Hello again, for latpops, i would say you have also an integrated intel or AMD radeon graphics card, right? it that is the case, install the CUDA toolkit and follow the next steps. Look in this directory (in my case i have abaqus 2018, if you have 2017,2018 or 2019 it will be the same):
C:\Program Files\Dassault Systemes\SimulationServices\V6R2018x\win_b64\SMA\site
and look for the file:
abaqus_v6.env
open it with Notepad ++ or a good text editor that is not the basic notepad from windows and add the following instruction at the very end of it in a new line:
os.environ["ABA_ACCELERATOR_TYPE"]="PLATFORM_CUDA" # Nvidia
this will tell the operating system to look for the CUDA graphics card.
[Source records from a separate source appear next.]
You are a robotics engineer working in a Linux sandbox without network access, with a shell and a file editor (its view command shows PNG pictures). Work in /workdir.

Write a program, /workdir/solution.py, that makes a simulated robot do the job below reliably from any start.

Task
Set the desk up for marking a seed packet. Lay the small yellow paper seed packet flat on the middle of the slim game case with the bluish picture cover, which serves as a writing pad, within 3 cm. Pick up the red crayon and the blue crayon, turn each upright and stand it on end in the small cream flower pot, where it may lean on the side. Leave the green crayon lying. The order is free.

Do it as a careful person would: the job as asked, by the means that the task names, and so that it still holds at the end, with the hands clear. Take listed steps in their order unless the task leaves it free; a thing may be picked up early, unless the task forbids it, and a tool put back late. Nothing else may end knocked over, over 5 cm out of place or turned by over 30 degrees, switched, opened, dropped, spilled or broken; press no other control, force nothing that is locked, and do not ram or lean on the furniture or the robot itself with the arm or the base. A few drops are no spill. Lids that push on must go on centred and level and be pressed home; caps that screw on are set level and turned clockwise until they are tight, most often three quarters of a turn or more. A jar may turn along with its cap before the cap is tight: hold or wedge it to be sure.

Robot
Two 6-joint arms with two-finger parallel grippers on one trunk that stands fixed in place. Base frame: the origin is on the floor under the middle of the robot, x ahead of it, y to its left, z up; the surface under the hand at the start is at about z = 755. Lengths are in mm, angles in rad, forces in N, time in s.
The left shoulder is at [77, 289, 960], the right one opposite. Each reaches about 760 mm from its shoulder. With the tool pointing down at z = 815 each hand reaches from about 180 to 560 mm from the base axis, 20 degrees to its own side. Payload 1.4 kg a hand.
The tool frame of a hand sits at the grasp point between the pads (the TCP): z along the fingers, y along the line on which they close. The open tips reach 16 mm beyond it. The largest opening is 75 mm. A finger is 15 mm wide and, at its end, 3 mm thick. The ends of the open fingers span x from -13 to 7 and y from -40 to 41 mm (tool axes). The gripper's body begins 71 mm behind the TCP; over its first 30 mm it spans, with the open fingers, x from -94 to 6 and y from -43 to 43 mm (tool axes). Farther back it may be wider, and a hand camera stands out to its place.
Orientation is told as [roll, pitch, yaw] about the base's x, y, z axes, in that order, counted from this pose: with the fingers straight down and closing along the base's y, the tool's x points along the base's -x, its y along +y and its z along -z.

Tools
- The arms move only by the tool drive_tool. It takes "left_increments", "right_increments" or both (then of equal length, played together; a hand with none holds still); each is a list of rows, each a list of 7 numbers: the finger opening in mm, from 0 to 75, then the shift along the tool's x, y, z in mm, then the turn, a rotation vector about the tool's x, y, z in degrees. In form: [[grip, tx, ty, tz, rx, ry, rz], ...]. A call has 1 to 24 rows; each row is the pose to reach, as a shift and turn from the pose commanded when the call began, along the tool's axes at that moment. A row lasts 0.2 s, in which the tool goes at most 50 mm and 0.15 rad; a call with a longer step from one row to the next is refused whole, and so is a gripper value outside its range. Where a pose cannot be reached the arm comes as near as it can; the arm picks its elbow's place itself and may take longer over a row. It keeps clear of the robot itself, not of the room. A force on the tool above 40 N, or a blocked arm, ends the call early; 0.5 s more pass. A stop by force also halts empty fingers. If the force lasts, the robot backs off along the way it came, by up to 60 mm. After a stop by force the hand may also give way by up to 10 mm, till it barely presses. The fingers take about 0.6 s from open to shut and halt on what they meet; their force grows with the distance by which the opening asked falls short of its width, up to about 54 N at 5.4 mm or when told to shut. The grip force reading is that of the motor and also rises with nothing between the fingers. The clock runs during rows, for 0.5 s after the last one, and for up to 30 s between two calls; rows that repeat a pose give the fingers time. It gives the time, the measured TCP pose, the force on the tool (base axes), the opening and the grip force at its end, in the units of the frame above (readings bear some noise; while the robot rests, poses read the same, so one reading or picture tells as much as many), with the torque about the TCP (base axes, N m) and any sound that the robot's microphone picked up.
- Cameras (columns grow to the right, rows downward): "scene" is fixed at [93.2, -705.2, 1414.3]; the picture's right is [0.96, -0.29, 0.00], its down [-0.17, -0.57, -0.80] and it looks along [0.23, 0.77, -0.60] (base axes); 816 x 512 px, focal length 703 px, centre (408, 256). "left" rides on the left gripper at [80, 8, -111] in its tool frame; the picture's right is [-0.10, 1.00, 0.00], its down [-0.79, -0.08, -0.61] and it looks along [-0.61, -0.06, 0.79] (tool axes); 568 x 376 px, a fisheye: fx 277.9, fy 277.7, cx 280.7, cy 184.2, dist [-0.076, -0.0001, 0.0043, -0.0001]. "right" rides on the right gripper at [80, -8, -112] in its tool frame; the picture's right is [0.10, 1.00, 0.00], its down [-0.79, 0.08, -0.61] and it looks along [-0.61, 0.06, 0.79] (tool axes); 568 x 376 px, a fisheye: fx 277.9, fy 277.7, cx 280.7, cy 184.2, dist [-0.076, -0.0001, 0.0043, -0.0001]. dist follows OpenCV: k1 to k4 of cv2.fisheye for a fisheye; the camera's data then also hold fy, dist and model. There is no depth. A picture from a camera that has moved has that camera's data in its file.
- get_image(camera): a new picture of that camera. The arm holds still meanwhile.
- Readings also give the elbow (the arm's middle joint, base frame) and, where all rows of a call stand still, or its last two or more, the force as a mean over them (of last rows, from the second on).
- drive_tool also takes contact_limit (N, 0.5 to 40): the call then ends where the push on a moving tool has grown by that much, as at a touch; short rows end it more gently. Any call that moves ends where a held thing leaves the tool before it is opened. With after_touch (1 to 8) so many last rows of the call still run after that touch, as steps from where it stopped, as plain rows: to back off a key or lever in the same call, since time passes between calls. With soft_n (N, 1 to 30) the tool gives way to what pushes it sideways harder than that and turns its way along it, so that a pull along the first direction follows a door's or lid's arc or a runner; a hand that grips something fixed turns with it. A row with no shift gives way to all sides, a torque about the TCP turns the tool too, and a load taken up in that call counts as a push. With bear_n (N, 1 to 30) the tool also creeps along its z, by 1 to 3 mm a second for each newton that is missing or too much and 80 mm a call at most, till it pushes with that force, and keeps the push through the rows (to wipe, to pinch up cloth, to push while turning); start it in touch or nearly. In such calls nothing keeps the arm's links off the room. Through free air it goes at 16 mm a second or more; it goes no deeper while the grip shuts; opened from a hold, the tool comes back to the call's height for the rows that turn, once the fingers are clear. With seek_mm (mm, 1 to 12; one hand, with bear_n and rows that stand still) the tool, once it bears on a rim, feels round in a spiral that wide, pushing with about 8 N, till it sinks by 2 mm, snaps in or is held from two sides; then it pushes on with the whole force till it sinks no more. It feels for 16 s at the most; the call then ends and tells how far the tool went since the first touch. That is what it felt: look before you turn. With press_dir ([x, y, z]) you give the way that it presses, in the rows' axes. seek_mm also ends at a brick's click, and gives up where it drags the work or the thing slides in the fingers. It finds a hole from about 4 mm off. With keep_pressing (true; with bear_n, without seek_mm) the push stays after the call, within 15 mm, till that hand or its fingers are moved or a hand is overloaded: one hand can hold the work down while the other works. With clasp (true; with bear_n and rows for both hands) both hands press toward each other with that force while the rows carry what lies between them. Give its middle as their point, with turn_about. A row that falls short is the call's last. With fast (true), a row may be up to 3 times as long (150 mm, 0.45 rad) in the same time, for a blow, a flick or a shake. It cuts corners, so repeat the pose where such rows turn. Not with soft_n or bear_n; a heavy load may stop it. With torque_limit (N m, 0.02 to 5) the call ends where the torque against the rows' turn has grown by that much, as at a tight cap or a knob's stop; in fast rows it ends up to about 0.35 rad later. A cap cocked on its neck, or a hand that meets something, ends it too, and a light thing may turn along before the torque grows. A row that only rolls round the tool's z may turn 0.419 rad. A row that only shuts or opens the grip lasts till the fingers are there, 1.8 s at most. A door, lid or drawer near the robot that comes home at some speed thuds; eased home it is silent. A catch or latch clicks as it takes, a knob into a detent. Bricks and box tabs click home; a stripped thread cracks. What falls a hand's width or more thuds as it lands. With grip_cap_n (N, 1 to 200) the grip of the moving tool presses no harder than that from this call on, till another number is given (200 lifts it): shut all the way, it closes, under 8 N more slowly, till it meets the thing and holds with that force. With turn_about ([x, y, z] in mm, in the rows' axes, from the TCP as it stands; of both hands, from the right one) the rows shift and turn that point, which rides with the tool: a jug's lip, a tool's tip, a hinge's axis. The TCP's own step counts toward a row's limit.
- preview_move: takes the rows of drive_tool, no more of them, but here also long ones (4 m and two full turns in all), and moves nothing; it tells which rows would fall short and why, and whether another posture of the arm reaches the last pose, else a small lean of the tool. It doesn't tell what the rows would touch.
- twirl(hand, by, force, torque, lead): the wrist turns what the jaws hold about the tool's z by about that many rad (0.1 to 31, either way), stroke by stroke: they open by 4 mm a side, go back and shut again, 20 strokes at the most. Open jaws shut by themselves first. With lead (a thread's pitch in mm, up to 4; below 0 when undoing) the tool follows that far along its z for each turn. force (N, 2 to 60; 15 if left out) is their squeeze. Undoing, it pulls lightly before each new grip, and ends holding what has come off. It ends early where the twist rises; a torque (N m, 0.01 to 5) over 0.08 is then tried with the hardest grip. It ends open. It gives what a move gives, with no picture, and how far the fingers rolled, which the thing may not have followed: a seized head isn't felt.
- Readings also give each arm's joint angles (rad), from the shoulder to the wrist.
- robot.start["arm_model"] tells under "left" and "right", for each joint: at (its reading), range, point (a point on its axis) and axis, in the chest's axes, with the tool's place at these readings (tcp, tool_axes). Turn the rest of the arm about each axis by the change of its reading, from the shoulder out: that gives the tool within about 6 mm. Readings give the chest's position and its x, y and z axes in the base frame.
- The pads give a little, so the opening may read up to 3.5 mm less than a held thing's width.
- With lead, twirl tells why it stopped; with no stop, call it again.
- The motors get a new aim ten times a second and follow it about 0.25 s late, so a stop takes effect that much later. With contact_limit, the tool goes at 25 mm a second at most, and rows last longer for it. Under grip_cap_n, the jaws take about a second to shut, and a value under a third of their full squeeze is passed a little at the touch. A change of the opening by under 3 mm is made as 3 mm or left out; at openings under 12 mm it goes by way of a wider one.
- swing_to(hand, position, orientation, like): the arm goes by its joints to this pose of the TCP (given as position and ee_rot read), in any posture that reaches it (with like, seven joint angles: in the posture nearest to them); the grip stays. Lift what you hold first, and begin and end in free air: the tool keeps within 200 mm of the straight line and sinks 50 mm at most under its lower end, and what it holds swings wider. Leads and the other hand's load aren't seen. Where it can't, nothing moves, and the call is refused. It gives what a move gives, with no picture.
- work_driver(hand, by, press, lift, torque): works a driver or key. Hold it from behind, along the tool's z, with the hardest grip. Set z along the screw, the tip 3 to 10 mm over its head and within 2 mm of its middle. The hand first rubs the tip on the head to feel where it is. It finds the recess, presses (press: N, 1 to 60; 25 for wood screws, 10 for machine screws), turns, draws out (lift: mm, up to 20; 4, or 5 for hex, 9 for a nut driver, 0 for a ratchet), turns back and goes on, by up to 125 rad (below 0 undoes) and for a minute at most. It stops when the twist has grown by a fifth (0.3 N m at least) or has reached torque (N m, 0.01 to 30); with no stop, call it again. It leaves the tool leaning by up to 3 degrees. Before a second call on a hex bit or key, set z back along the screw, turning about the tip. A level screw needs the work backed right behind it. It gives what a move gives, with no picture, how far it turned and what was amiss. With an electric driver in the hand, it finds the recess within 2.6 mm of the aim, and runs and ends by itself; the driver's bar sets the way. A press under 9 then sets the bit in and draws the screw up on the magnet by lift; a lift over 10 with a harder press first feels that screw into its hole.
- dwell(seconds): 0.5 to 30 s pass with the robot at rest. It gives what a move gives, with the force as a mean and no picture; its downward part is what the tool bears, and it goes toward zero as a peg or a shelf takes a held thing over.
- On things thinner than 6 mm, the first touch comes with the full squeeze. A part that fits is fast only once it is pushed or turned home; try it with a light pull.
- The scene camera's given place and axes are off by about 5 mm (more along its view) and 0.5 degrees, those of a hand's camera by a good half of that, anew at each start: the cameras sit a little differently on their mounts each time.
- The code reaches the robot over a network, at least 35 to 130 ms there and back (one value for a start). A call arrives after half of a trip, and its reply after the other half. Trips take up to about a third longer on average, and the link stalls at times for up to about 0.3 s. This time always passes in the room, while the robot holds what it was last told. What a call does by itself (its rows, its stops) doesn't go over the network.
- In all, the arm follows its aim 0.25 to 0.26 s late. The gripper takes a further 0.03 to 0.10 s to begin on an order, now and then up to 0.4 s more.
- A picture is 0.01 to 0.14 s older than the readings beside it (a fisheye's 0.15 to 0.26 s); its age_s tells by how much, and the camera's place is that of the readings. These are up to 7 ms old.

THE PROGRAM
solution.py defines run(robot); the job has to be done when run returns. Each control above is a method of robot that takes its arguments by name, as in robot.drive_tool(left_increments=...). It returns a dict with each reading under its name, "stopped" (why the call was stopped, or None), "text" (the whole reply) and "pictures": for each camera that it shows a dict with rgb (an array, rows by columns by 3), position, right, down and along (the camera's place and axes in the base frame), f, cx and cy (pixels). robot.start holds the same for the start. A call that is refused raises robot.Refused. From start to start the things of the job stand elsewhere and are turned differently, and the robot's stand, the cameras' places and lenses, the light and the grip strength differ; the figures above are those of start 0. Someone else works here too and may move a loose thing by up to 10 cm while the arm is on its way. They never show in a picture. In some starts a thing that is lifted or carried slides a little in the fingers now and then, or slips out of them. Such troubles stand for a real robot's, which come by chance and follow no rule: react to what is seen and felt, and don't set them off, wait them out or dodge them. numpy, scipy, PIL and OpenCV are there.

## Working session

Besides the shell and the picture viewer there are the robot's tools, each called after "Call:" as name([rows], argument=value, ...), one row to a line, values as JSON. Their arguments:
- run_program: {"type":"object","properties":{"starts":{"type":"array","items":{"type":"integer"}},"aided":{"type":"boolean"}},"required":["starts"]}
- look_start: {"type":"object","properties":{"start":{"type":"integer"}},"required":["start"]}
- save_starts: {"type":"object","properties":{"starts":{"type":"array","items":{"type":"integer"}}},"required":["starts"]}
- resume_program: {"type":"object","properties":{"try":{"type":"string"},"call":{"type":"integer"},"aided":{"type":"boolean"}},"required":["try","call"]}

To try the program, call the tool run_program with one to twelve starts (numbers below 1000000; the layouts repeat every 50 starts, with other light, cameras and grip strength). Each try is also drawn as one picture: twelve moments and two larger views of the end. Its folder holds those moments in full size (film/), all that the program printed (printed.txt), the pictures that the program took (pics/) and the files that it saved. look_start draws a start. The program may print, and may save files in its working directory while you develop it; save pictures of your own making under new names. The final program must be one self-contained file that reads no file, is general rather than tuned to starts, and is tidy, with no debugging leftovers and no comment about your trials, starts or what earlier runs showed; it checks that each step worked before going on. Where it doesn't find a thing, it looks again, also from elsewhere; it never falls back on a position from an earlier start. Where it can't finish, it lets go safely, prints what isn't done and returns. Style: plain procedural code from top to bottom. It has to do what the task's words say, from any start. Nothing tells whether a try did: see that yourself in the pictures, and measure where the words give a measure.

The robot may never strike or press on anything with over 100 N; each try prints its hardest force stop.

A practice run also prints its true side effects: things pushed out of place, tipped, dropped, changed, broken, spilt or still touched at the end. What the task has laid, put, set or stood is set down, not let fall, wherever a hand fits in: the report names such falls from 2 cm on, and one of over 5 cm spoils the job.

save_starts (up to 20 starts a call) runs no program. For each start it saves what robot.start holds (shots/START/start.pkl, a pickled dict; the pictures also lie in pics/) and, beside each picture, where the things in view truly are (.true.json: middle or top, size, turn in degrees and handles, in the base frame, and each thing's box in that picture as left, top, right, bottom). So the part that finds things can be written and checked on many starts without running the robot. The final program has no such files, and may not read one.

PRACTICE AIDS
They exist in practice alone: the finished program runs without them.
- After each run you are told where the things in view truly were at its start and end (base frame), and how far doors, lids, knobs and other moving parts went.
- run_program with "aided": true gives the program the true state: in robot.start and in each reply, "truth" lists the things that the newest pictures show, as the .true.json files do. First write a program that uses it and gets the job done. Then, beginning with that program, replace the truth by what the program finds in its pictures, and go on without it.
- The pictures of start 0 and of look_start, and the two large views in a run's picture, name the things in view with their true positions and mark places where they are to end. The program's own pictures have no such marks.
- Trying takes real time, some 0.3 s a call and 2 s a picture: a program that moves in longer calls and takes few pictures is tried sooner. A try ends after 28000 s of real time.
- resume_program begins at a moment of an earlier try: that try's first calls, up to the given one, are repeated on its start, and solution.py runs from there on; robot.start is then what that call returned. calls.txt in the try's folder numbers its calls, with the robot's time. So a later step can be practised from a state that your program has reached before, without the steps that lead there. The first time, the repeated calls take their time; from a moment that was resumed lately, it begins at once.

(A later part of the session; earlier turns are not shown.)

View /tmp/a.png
Tell me if you still have problems :)
@@JorgeMoralesAv Thanks again for your detailed input. My case is a laptop with integrated intel graphics + Nvidia as you suggested. Well, I also tried to edit that abaqus_v6.env file. Noticed that it changed a line windows command line interface when oppening abaqus CAE. But once again, when selecting a job with 6 CPU + 1 GPU, the "GPU SOLVER ACCELERATION UNAVAILABLE (...)" poped up once again.
Also performed some test on a fast job, to check if it was working despite that message. But no success, times with and without GPU where exactly the same.
What I did once in my workstation was to disable the integrated graphics card in the BIOS. Mine was a Dell precision, they allow you very easy to change this setting. Try if your computer allows you, and pretty sure it will work after it. I used to have this problem always in laptops with integrated grapchis.
Hello, I have 2 GPUs on my PC. I could run 1 job with GPU acceleration well. However, when I tried to run a second parallel job, also with CPU=16 GPU=1, the Abaqus won't arrange second GPU to the second job, still using the first GPU. Do you know how to let the jobs use an independent GPU separately?
Thank you!
Hi How do you check DOF from an abaqus job? I can check the element number.. but how can I see the DOF? Thanks
Great Video!
Is it works for abaqus explicit dynamics?
unfortunately GPU acceleration still does not work with explicit analyses :/ for later realeases is being planned.